Just checked my wife's graph and her normal Minute Ventilation looks closer to 7 L/min. She never suffers from CA events. Perhaps I am a shallow breather as well...
There is a wealth of information there...i think it will take awhile to begin to understand it. Maybe this weekend i can take some time and delve into a good tutorial.
I did look at the minute ventilation you mentioned, and mine seems to average on 5(5.05) with some fluctuation up and down.
With the changes i made last night the pressure did go almost to the 11 number of times... but seemed to be around 9 most of the time.
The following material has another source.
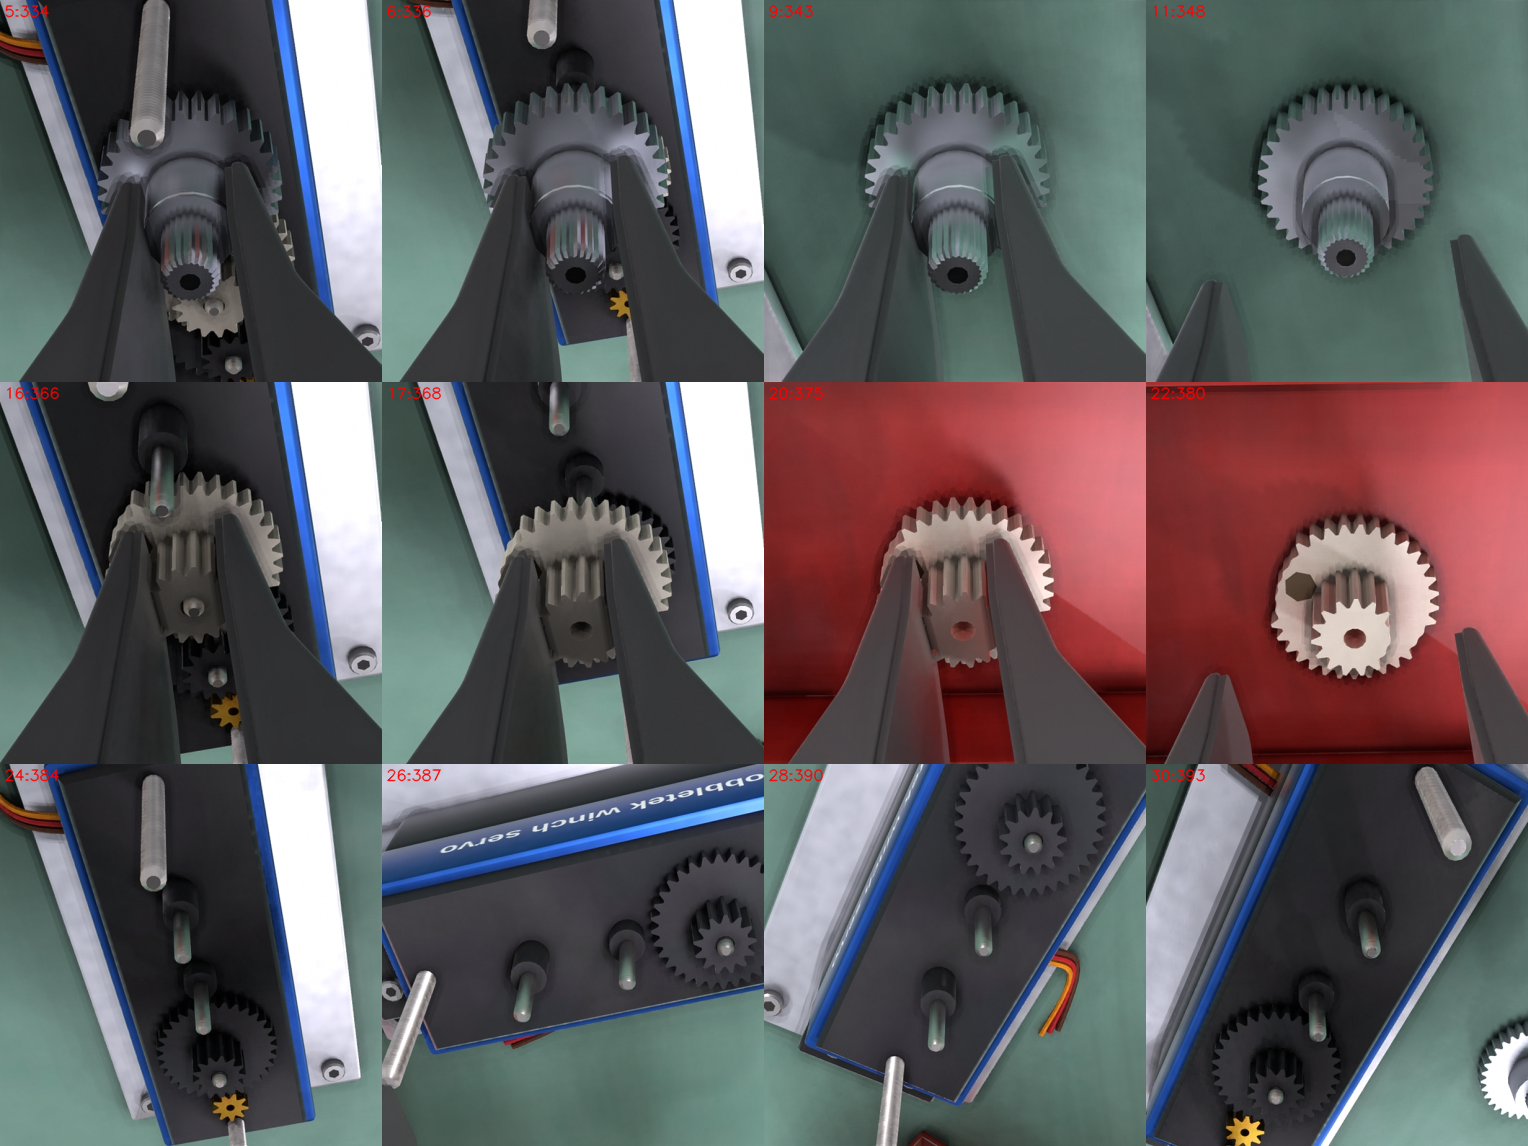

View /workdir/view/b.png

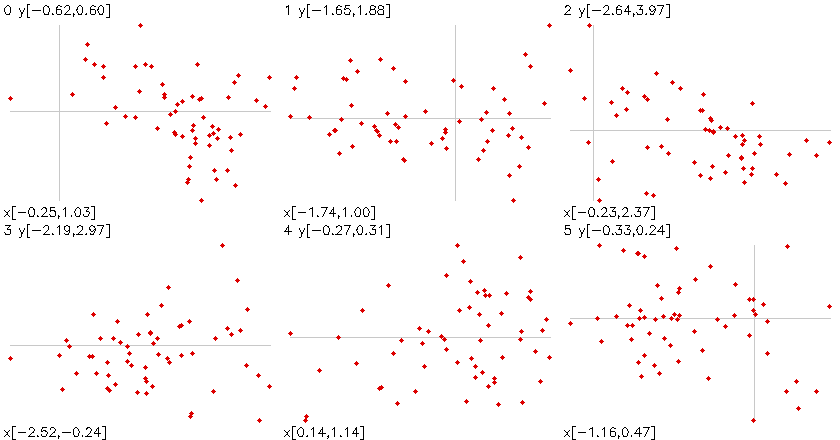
So the 10 they prescribed years ago still seems to be pretty close. I think i will leave these settings for about a week and see how i do. If i push the top much i may increase the max to 12 to see if 11 is enough. The AHI was 0.3 last night... so all good there.
I have not had a full blown sleep study since 2007. They tried this year but i never slept deep enough to have any issues. I think i should have had a drug first since they wanted two hours deep sleep without my cpap. After 17 years use, that is difficult. They then did the home study, and did give me drug... so at least they were able to confirm the severe apnea.
Most importantly, all the other items are still good today... so going back to the old mask seems to have solved those problems. Had i faced those issues when i first went on cpap, i never would have been compliant... it was miserable!
I am not so sure about the value of a sleep test if you are sleeping well and the AHI is low. The pressure you need to achieve that AHI is an indicator or how severe your apnea is. With a pressure of 10 cm working well for you, that suggests moderate apnea, perhaps at the higher end. But it is not really more than a curiosity if you can control apnea with a pap machine.
I know my recent home study reported an AHI in mid to upper 30s without cpap... so the therapy is definitely doing its job.
I remember years ago it was much worse... when i was first diagnosed. But a move to a lower elevation a couple years ago has definitely helped. (5000 ft down to 500 ft)
I was so bad initially i could have kissed the drs after the diagnosis... it made such a difference in my life. In addition, i had very bad refux which only occurred in my sleep. And cpap therapy stopped that. Plus improved my blood pressure ... as well as made me just generally a more happy person cuz i was finally getting some good sleep. I had dealt with it so long i thought that was normal for me... what a revelation it was to really sleep good.
As a result i am about as compliant a person as you have ever met... On the rare occasions i haven’t used my cpap (power outage etc), the reflux starts again... and then it’s45 minutes of burning hell before i can breathe well, swallow without pain and get back to sleep.
Definitely a fan of the cpap ...
Elevation is one of the things that can aggravate central apnea issues. I live at only 2000 feet, but do notice an improvement when I manage to go on vacation at sea level. Have not gone to higher elevations since starting using a CPAP, but I expect it may not be good in a place like Denver.
I'm new here but I feel your pain. I've experienced the exact same thing. I just got a replacement resperonics dream station, matched pressures, thought I slept well, woke up with the worst jet lag feeling, yuck!!! I hate that feeling. For some reason, the slightest change can ruin a nights sleep, mask, machine, fine pressure settings etc. I think your brain adjusts to the new mask, pressure setting, over a period of a week or so. Otherwise I've never found a explanation for this.